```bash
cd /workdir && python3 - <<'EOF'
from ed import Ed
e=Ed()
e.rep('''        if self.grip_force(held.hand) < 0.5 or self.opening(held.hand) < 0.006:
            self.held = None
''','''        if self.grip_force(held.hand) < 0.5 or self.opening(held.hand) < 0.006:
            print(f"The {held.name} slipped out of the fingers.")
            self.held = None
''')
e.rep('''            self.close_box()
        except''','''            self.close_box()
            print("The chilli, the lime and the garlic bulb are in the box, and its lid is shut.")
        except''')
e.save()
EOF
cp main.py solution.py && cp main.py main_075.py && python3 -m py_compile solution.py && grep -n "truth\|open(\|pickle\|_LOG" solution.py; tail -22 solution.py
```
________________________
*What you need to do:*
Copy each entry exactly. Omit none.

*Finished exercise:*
```bash
cd /workdir && python3 - <<'EOF'
from ed import Ed
e=Ed()
e.rep('''        if self.grip_force(held.hand) < 0.5 or self.opening(held.hand) < 0.006:
            self.held = None
''','''        if self.grip_force(held.hand) < 0.5 or self.opening(held.hand) < 0.006:
            print(f"The {held.name} slipped out of the fingers.")
            self.held = None
''')
e.rep('''            self.close_box()
        except''','''            self.close_box()
            print("The chilli, the lime and the garlic bulb are in the box, and its lid is shut.")
        except''')
e.save()
EOF
cp main.py solution.py && cp main.py main_075.py && python3 -m py_compile solution.py && grep -n "truth\|open(\|pickle\|_LOG" solution.py; tail -22 solution.py
```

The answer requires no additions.